La Audiencia de Tarragona.

El vecino de El Vendrell que verificó si su pareja le había sido infiel aquella noche tendrá que cumplir los siete años de prisión impuestos el 14 de diciembre de 2018 por la Sección Cuarta de la Audiencia Provincial de Tarragona. Y ello después de que el Tribunal Supremo haya rechazado el recurso de casación presentado por el abogado defensor contra dicha sentencia y también la de apelación del Tribunal Superior de Justícia de Catalunya (TSJCat), que ratificaba la inicial.

Además de la pena de prisión por un delito de abuso sexual con penetración, el hombre fue condenado a cinco más de libertad vigilada y a no poderse comunicar ni acercarse a menos de 500 metros de la mujer durante diez años. En cambio, fue absuelto de un delito de maltrato habitual en el ámbito familiar.

El acusado y la denunciante fueron pareja durante unos siete años. Fruto de la relación nació un hijo. A mediados de 2016, la misma se hallaba muy deteriorada. La noche del 1 de julio, la víctima salió de fiesta con su madre, mientras él se quedó en casa en compañía del hijo, menor de edad.

De madrugada

Ya de madrugada, la denunciante volvió a la vivienda familiar. Allí, el hombre la estaba esperando en el salón, nervioso y alterado, recriminándole la hora de llegada. Cuando la mujer se dirigió al baño para asearse, el acusado la siguió y entró con ella en la estancia. Una vez allí, y tras una breve discusión, quiso comprobar si le había sido infiel, momento en que ella se lo quitó de encima, le dijo que no lo aguantaba más y se encerró en la habitación donde dormía su hijo.

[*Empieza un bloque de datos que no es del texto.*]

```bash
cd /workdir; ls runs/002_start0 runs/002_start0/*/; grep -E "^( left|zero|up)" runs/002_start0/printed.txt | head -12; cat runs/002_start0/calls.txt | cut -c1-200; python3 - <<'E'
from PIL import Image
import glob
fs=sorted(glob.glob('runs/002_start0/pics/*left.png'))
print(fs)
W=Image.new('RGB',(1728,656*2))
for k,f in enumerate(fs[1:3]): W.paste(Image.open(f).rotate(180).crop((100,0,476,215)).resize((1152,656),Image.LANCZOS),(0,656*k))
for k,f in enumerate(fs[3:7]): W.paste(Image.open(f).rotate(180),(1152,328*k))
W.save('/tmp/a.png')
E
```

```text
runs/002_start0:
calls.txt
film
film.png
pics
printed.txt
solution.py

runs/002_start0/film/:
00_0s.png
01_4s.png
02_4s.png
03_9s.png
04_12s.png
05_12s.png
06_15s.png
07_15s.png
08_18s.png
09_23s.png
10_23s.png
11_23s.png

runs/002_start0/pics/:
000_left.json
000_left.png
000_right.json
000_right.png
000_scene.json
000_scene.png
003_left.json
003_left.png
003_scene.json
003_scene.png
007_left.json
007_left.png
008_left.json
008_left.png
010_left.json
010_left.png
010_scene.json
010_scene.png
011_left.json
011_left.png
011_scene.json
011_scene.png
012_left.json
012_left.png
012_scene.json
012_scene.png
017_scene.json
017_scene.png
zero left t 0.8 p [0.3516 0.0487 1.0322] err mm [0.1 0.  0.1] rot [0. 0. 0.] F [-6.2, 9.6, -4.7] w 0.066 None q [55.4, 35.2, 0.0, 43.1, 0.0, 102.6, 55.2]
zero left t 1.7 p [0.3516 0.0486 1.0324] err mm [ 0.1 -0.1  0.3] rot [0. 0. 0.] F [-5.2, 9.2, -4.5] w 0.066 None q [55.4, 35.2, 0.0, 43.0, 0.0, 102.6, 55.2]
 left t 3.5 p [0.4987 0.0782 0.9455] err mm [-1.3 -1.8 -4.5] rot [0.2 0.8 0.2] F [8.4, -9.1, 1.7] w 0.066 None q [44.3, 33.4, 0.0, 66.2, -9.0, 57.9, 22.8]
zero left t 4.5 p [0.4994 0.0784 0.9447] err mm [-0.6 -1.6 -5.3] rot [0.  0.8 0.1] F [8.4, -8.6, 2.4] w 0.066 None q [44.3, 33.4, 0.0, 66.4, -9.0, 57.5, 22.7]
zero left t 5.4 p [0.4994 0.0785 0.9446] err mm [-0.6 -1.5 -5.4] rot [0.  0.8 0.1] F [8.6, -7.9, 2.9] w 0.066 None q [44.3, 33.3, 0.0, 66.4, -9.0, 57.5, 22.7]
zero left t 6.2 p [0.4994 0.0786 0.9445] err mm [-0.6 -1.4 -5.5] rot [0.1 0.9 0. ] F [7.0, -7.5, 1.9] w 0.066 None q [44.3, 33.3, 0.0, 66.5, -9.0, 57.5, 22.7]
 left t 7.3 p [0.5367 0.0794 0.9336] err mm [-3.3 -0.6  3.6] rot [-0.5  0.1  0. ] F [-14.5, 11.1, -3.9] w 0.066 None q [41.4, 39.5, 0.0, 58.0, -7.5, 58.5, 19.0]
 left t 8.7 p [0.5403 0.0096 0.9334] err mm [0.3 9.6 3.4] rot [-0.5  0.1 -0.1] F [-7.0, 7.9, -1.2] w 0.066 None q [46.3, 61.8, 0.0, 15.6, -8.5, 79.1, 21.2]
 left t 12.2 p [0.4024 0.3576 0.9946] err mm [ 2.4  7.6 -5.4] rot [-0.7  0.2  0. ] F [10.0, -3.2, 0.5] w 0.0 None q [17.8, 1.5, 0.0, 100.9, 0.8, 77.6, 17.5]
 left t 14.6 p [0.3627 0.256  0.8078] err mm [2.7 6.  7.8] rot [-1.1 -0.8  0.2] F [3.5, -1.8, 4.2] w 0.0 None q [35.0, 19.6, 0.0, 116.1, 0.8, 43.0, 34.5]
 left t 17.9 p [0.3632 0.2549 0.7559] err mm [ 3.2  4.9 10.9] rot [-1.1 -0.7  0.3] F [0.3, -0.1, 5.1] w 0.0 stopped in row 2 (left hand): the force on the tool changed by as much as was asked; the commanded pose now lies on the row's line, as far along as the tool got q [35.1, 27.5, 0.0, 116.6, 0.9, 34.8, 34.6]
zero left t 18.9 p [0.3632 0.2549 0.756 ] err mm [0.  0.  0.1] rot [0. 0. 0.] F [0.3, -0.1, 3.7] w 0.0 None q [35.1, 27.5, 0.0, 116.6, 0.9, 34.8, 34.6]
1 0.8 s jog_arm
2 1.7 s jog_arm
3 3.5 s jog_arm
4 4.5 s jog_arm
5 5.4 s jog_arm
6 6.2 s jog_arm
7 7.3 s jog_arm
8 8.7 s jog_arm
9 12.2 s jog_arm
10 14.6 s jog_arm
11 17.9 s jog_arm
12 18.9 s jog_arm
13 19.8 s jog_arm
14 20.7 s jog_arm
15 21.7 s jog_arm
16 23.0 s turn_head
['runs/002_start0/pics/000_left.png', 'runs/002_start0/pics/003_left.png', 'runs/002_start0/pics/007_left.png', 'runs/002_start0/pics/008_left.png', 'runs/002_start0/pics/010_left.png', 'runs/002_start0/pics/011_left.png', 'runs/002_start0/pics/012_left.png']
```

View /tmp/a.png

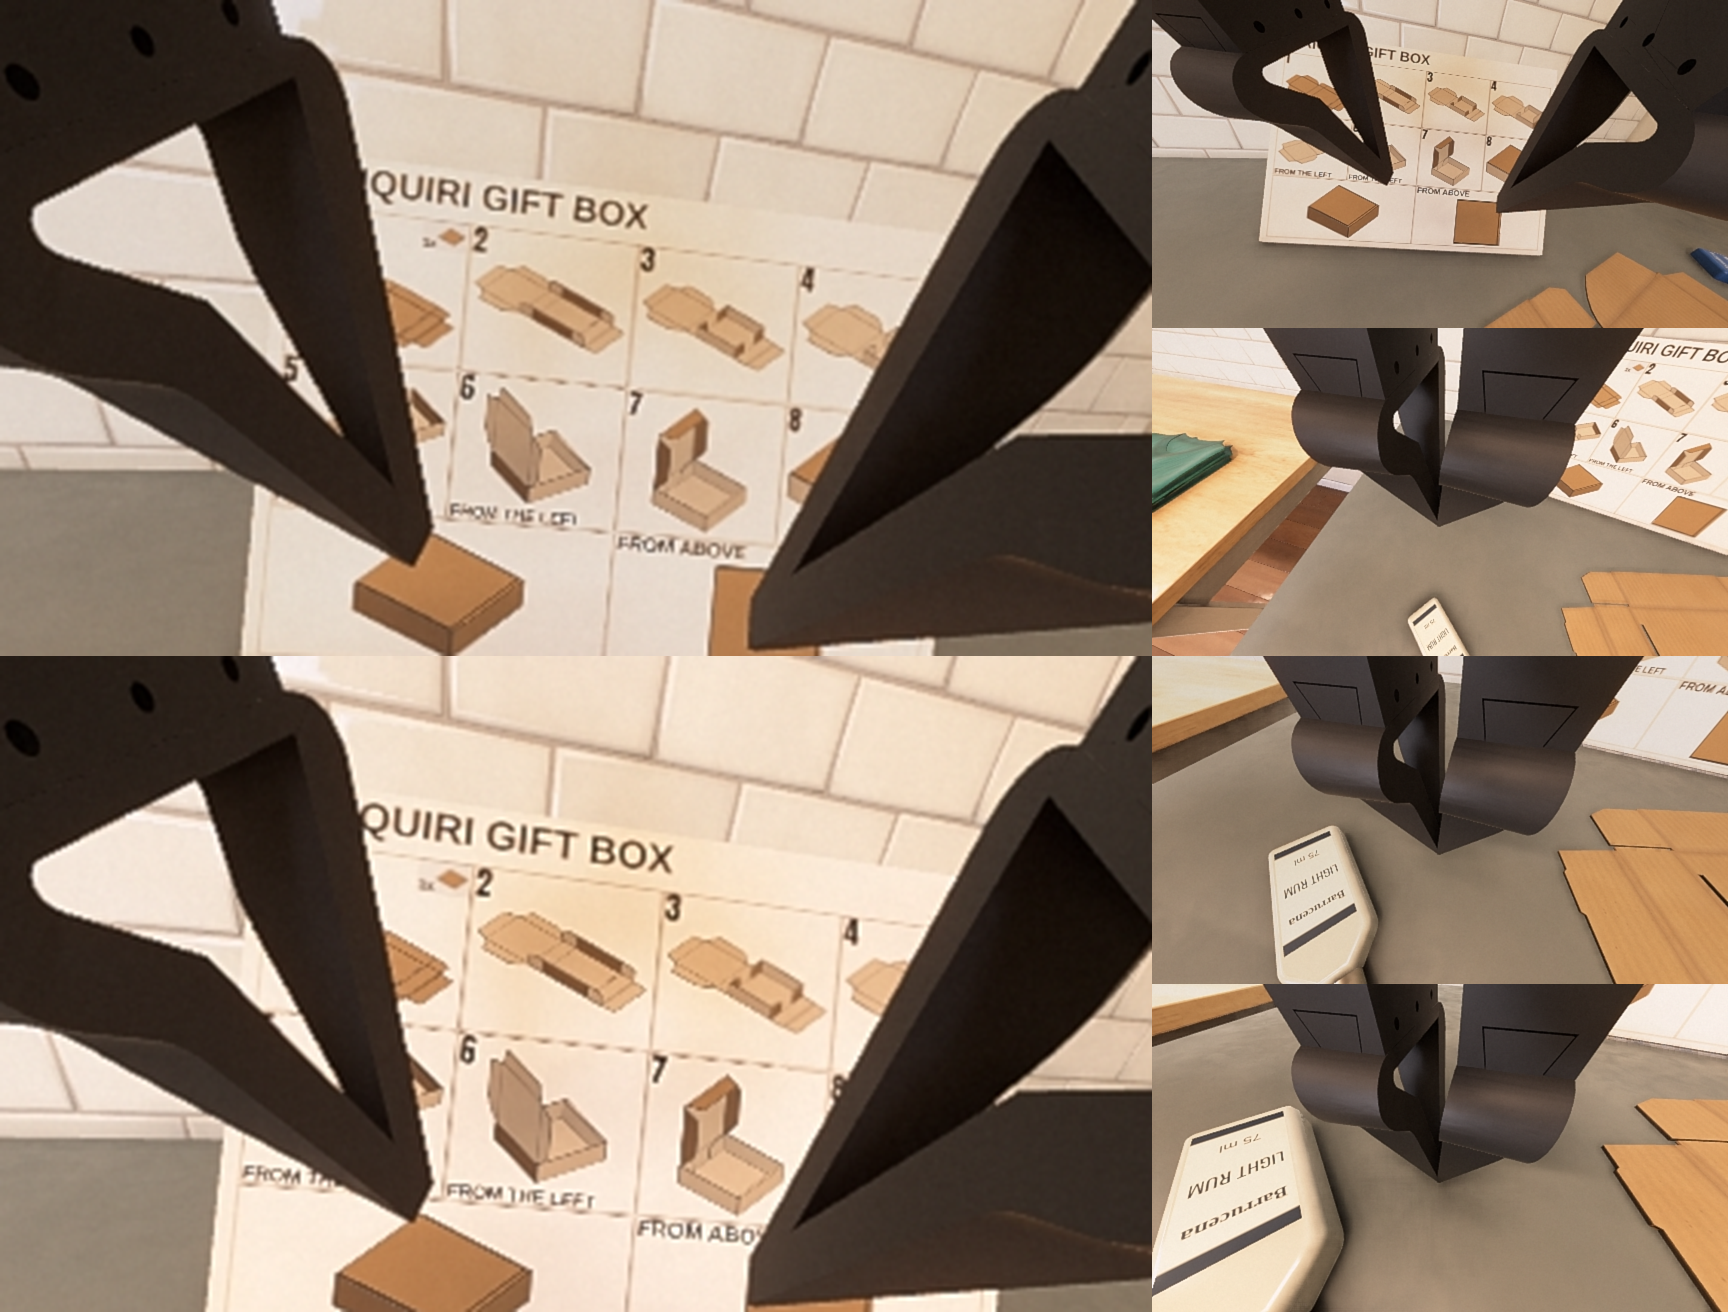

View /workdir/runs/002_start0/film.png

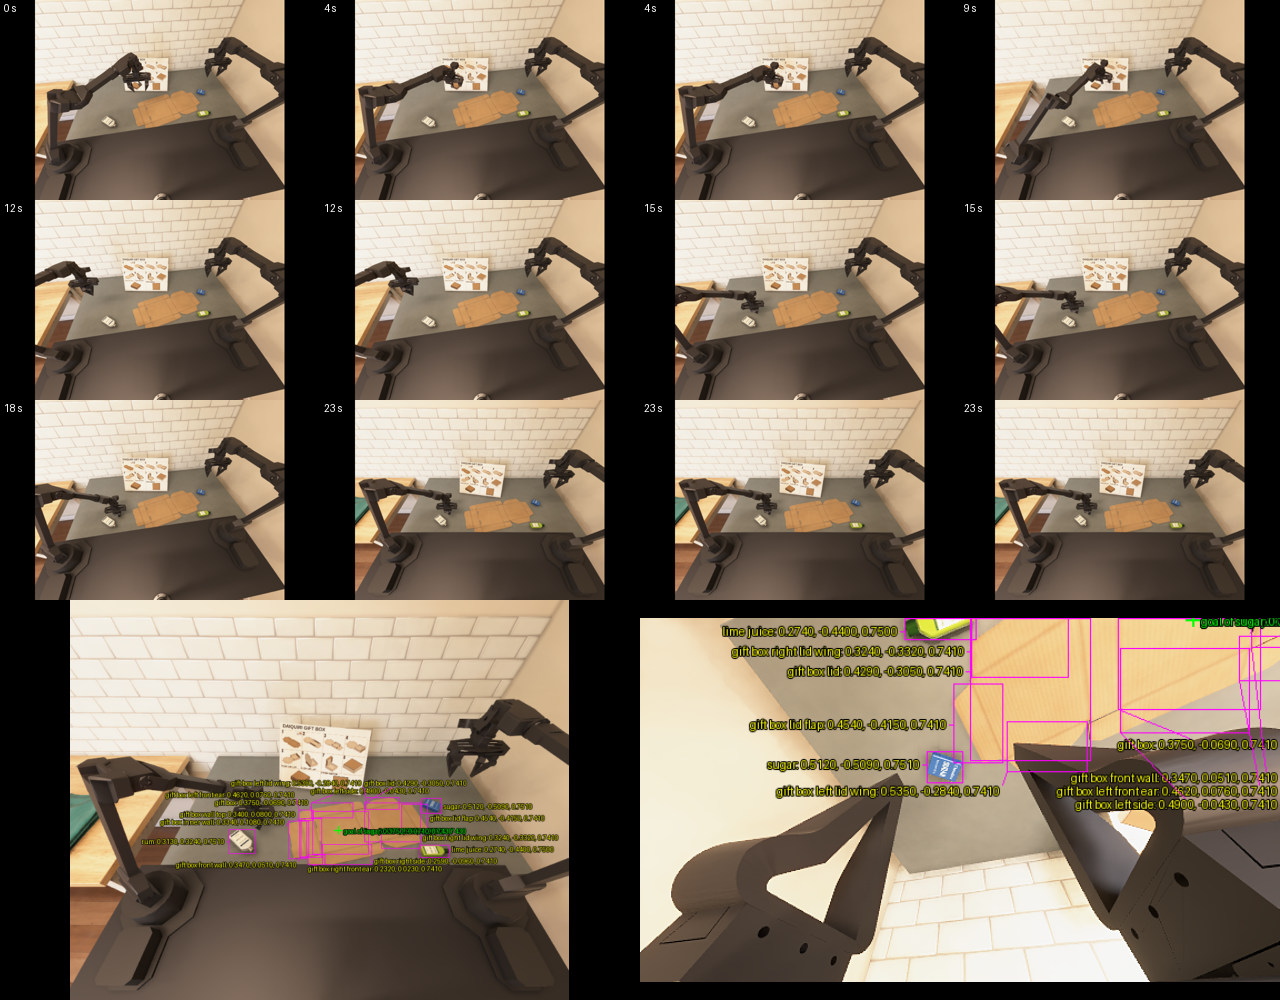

Los magistrados de la Audiencia Provincial aseguraban que el testimonio de la mujer resultó «en lo nuclear, plenamente fiable. Su propia actitud durante su declaración plenaria acredita un especial esfuerzo de objetividad y de precisión narrativa, descartándose cualquier intento de exageración o de sobrecriminalización del relato».

Evidente

En el recurso de apelación, el abogado defensor señalaba en primer lugar que los hechos no constituían delito al faltar el «ánimo libidinoso» en la conducta del encausado: «Solo quería comprobar si la Sra. (...) había mantenido relaciones sexuales con otro hombre».

Para el TSJCat, «es evidente que introducir un dedo en la vagina de la mujer es un acto con un significado sexual innegable por quien no es un médico que deba por razón de su oficio explorar a una mujer, sin que éste tampoco pueda extralimitarse».

Presunción
En cuanto a la vulneración de la presunción de inocencia también alegada, los magistrados aseguran que la prueba de cargo ha consistido principalmente en la declaración de la mujer, quien ha mantenido desde el primer momento la versión de los hechos, que han venido corroborados periféricamente por las de su madre, hermano y una trabajadora social.

Finalmente, el Tribunal Supremo señala que el abogado defensor se limita a reiterar en su recurso de casación el contenido de la impugnación desarrollada en el recurso de apelación ante el TSJCat. Como no alega ni plantea argumentos distintos, no admite directamente el recurso.